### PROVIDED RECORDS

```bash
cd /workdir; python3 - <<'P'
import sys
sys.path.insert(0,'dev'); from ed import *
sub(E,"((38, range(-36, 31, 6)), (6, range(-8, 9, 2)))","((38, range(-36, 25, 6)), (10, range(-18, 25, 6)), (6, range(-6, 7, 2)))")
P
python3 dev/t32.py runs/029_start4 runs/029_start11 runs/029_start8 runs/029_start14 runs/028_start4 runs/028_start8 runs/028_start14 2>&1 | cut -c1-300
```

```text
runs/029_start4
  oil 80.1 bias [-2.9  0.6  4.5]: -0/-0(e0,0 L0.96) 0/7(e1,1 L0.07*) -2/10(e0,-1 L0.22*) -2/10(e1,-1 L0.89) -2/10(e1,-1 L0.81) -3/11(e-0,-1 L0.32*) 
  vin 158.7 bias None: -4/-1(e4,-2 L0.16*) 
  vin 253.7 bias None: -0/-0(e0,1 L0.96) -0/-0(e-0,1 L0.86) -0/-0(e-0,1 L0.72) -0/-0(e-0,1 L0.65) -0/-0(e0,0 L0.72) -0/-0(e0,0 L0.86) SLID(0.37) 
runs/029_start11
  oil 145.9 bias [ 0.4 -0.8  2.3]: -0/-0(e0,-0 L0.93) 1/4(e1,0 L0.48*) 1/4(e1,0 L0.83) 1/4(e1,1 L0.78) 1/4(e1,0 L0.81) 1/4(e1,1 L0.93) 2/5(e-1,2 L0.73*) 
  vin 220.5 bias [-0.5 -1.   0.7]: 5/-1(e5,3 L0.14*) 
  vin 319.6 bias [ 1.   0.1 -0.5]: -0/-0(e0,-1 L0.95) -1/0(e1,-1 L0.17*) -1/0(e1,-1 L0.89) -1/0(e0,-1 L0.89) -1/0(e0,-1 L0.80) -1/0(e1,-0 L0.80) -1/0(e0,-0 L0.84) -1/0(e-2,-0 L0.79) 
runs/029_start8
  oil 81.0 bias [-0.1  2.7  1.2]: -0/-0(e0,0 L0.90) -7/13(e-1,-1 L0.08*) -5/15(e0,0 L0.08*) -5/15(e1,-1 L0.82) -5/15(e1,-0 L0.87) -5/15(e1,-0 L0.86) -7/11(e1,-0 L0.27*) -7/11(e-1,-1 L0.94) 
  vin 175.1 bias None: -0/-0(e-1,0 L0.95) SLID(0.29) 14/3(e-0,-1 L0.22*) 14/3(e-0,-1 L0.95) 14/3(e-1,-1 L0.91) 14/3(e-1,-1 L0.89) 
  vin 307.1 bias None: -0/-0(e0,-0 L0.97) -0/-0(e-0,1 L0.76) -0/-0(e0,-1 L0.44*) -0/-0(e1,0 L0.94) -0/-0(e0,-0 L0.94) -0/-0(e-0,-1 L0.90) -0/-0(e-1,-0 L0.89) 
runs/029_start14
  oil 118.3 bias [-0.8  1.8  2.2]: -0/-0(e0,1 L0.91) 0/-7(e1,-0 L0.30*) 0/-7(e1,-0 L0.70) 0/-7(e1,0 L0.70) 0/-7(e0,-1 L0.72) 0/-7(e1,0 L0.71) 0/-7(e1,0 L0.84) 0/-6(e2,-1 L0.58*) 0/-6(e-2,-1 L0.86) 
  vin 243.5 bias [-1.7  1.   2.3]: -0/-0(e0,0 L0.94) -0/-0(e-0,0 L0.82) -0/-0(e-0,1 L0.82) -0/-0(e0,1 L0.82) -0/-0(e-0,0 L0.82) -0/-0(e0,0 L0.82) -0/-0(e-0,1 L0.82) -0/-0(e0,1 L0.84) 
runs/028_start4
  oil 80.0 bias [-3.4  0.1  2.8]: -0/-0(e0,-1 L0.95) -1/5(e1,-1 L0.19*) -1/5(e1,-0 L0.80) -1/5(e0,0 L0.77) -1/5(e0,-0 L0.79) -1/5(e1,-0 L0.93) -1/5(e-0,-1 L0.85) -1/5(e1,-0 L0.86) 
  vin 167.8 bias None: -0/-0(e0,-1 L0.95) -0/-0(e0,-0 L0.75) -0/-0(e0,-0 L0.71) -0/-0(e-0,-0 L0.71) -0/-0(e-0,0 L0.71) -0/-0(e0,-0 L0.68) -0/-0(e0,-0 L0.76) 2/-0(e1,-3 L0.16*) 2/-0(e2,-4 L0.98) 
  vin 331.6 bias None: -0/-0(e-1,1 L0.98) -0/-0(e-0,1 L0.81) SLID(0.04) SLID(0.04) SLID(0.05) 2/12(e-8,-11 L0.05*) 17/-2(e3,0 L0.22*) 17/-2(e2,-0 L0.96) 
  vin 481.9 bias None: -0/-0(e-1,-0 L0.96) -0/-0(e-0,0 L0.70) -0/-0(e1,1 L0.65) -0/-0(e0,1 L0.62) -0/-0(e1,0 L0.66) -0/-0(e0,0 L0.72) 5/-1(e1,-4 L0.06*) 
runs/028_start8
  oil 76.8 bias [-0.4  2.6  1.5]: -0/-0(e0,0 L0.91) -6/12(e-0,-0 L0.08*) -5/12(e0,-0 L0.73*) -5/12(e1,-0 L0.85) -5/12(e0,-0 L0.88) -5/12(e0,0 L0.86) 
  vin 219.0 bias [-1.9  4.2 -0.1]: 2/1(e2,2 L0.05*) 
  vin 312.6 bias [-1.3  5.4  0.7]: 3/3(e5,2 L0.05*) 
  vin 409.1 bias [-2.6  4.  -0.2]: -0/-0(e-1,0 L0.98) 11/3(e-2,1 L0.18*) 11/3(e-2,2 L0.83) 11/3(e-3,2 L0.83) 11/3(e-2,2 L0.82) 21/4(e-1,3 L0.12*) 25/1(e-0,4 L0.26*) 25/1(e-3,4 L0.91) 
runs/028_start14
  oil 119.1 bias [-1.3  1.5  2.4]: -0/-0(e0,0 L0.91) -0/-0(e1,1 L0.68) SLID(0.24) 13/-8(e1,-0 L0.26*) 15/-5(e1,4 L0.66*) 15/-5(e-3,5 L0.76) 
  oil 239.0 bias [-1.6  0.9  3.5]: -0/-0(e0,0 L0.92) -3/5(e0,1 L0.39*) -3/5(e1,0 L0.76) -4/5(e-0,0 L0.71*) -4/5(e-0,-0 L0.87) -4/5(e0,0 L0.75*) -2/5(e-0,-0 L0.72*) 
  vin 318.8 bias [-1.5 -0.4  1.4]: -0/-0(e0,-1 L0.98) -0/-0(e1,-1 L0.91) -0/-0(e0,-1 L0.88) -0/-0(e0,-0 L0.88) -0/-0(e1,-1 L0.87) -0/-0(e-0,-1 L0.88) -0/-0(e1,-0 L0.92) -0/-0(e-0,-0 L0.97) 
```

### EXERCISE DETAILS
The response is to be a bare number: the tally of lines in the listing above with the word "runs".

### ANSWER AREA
8